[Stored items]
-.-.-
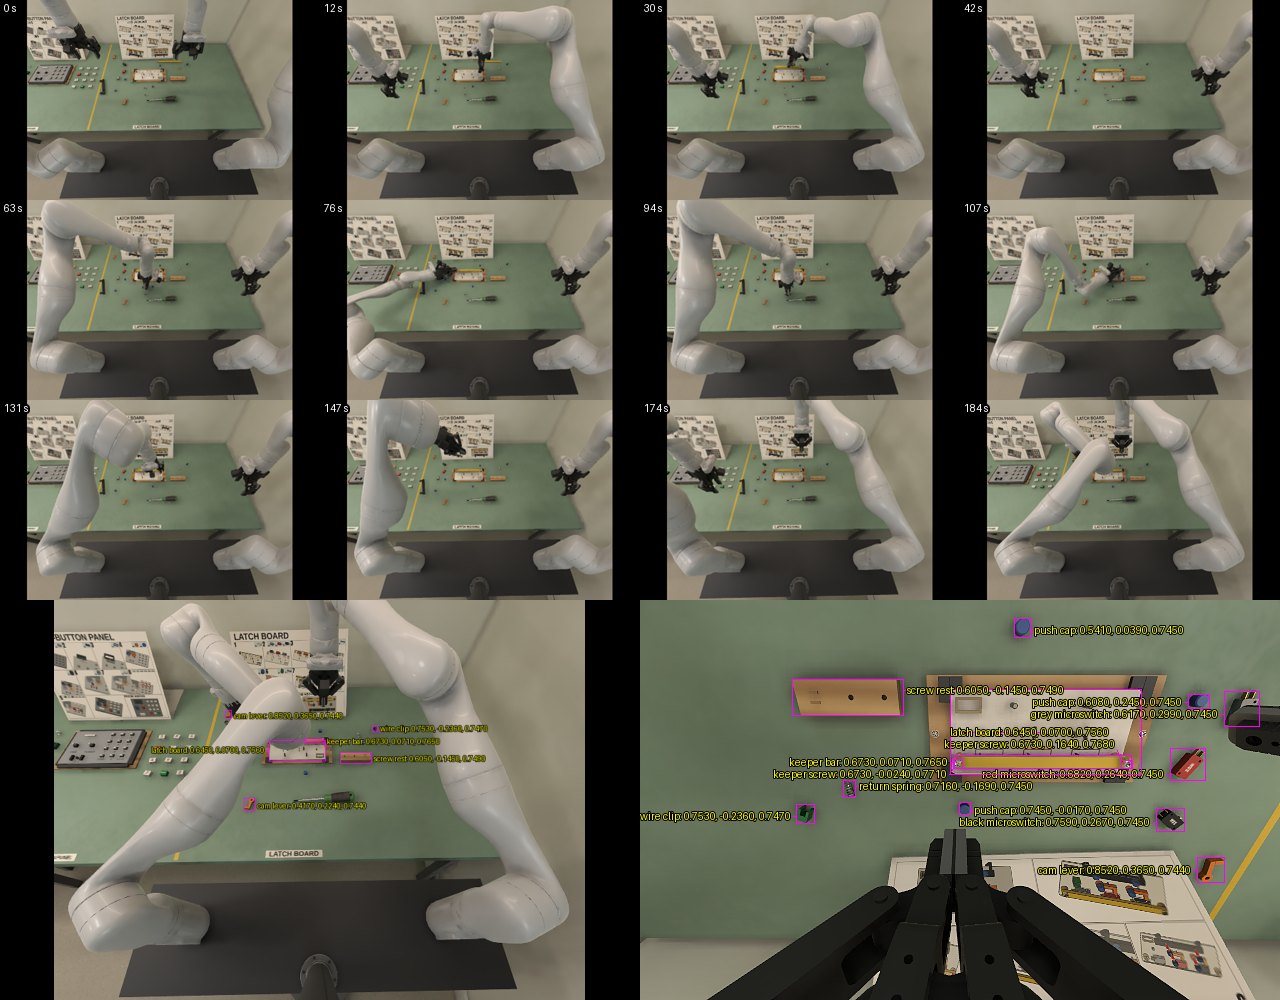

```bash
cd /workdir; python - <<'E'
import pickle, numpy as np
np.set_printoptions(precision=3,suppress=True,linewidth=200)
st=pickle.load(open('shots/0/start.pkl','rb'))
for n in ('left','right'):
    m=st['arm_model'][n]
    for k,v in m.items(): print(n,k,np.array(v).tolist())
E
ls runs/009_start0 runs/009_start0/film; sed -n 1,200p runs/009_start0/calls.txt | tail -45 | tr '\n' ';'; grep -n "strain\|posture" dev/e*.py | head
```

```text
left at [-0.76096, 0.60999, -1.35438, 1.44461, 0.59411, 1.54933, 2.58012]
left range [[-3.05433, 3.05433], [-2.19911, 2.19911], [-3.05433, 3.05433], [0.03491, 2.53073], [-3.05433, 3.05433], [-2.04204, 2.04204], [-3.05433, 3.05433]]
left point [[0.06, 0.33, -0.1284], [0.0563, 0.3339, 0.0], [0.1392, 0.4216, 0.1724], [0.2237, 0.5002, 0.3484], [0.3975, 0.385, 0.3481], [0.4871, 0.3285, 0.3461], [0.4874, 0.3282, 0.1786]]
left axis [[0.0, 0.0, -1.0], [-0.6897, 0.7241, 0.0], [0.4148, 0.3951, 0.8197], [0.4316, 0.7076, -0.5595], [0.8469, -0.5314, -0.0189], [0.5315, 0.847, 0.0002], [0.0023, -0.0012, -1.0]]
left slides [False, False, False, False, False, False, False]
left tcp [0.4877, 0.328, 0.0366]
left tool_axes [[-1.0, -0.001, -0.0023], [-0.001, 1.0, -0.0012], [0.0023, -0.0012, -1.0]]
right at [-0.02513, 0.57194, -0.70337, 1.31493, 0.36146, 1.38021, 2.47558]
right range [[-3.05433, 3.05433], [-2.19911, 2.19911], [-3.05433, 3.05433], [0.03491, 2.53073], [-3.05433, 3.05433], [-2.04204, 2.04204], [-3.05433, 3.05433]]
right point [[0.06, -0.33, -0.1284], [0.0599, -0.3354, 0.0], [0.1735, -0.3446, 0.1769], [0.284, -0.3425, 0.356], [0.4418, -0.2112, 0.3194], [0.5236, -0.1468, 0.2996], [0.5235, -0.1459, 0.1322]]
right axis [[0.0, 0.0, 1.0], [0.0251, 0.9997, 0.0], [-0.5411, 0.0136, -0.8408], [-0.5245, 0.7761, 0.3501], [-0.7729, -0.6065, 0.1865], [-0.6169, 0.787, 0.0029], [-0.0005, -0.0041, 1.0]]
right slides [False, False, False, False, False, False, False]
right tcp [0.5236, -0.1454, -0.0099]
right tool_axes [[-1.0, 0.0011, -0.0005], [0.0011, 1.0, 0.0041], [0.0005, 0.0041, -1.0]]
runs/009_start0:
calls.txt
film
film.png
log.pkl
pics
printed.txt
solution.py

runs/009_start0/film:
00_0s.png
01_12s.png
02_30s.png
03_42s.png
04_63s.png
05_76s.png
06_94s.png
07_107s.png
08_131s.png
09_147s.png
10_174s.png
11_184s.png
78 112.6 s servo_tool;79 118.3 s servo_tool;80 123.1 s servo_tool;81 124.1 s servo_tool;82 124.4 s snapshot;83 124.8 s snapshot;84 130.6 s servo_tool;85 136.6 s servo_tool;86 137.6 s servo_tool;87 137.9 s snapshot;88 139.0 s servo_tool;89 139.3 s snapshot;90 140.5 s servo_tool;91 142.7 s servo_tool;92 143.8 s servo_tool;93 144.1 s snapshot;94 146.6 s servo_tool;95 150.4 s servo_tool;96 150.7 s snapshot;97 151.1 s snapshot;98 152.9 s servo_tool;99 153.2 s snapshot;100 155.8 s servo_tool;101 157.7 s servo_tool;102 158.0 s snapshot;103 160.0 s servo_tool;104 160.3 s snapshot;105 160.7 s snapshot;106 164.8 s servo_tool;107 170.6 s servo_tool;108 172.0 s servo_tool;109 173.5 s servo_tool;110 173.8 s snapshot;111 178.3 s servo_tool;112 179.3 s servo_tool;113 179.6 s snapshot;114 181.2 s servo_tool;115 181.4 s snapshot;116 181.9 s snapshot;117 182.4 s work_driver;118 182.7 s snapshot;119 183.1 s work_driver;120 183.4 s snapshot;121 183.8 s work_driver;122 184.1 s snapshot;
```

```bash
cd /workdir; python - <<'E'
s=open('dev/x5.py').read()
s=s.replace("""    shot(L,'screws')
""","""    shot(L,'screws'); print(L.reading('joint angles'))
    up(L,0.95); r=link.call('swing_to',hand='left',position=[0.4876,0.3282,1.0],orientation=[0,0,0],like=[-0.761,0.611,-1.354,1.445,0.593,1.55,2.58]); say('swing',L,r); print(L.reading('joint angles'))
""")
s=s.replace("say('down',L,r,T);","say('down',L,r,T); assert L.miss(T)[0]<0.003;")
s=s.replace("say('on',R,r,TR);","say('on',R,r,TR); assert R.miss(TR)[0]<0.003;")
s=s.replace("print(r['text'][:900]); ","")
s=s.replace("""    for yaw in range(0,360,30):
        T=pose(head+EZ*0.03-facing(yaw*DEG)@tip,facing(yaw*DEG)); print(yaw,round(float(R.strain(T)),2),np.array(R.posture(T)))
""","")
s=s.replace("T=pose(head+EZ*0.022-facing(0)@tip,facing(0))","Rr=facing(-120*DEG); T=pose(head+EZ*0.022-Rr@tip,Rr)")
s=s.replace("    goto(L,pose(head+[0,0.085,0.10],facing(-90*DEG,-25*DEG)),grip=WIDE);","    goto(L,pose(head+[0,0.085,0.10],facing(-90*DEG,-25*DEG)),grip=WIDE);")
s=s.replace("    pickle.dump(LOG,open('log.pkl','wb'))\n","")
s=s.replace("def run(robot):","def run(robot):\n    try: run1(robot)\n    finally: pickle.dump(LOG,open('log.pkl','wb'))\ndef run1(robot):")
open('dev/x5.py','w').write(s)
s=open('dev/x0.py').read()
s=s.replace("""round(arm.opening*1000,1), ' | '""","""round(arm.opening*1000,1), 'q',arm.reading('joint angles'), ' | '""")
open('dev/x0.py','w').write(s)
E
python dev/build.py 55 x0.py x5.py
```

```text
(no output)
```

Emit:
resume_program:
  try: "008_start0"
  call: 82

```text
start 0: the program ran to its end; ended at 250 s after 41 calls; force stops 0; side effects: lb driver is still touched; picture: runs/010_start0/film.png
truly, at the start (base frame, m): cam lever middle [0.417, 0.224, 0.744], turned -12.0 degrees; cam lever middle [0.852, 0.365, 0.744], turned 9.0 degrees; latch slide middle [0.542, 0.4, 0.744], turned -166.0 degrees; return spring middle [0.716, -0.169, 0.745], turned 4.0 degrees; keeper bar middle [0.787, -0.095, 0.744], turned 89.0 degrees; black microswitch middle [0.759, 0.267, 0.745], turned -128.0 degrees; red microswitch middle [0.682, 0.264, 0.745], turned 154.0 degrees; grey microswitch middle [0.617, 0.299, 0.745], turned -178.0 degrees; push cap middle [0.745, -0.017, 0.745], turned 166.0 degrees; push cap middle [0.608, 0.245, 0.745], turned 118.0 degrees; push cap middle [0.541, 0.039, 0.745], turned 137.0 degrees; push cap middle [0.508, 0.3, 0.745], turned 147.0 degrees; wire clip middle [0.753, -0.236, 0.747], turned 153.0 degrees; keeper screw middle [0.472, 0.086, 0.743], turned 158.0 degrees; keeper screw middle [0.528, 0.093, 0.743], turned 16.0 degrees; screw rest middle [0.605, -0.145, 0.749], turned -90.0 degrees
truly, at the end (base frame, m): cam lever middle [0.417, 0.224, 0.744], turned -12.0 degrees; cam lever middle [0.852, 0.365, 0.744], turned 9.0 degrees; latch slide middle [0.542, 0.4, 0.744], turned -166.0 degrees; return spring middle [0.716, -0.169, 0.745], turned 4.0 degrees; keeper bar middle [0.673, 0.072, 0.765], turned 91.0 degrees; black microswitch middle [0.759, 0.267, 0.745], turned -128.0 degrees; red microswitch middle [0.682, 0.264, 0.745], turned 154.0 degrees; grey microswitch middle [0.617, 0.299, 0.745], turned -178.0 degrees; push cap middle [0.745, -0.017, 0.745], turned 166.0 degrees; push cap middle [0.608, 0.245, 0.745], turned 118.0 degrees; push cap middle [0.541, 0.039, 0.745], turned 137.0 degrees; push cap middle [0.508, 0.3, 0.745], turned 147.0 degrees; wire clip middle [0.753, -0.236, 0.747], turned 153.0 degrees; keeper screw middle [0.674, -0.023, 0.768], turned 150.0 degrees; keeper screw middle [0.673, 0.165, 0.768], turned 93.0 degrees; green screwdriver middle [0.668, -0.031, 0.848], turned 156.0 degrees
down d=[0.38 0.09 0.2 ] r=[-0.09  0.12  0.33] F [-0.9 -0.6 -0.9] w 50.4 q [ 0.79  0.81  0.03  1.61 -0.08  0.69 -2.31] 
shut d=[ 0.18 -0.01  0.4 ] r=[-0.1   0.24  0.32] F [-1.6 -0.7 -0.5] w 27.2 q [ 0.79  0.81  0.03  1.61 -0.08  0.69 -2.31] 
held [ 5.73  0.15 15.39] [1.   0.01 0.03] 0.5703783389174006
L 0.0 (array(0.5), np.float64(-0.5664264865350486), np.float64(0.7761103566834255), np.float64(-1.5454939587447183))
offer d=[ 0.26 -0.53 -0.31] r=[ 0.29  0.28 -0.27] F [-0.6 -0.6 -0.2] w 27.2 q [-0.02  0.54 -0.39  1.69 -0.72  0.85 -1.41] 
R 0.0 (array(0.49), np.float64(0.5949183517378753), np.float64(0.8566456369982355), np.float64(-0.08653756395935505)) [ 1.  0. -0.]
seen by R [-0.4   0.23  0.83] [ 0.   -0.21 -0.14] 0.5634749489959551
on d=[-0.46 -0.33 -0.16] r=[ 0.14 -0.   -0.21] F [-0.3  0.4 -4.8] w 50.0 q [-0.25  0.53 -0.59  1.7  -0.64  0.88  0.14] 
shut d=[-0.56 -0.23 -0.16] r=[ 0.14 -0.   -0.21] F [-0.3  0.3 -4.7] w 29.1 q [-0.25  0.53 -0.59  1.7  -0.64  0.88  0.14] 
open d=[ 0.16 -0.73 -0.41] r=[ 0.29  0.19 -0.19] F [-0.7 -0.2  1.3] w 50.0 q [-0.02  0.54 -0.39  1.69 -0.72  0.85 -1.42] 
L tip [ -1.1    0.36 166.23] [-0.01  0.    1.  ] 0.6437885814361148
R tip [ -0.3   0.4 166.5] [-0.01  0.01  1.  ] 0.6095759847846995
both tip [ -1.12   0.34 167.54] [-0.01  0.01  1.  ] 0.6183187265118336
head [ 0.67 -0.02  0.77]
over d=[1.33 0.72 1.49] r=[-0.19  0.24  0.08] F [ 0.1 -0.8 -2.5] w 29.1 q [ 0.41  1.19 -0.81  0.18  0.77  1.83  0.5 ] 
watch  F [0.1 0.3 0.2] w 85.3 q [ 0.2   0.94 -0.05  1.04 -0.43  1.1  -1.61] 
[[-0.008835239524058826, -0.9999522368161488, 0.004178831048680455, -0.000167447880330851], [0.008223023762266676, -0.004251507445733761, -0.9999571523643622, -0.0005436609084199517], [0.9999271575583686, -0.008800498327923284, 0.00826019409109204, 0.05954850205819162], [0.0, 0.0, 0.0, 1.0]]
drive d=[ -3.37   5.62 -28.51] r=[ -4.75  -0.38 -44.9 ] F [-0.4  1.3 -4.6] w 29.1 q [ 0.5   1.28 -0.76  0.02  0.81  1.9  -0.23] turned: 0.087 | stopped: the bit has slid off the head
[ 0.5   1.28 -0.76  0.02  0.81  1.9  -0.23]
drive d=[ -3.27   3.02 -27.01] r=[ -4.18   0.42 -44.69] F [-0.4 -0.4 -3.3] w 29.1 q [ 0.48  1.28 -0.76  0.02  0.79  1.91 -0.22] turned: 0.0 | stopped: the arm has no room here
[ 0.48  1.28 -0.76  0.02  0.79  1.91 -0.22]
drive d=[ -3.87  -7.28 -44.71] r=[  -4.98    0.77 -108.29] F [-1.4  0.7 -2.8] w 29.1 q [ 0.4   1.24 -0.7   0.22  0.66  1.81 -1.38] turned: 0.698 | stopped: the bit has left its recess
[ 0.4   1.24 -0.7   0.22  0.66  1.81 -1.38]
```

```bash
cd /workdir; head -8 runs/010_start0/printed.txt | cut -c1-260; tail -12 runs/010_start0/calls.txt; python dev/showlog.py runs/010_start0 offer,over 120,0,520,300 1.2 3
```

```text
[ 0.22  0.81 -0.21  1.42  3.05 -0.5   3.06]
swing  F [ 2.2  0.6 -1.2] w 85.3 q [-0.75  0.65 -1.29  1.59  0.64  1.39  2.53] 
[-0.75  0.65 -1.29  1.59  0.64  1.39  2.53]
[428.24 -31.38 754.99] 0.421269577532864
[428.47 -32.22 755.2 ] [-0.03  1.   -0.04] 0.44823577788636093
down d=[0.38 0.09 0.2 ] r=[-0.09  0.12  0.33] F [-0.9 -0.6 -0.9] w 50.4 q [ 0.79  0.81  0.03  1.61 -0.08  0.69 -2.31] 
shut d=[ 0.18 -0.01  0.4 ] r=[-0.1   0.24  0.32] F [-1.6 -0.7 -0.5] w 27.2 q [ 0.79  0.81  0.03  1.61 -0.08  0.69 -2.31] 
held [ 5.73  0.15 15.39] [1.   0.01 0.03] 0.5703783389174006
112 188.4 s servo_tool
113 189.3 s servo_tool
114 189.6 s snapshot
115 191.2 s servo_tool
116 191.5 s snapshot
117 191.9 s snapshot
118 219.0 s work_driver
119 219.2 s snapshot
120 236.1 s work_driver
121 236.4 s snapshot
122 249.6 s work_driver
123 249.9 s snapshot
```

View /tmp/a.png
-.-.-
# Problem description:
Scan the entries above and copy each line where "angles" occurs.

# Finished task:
""","""    shot(L,'screws'); print(L.reading('joint angles'))
    up(L,0.95); r=link.call('swing_to',hand='left',position=[0.4876,0.3282,1.0],orientation=[0,0,0],like=[-0.761,0.611,-1.354,1.445,0.593,1.55,2.58]); say('swing',L,r); print(L.reading('joint angles'))
s=s.replace("""round(arm.opening*1000,1), ' | '""","""round(arm.opening*1000,1), 'q',arm.reading('joint angles'), ' | '""")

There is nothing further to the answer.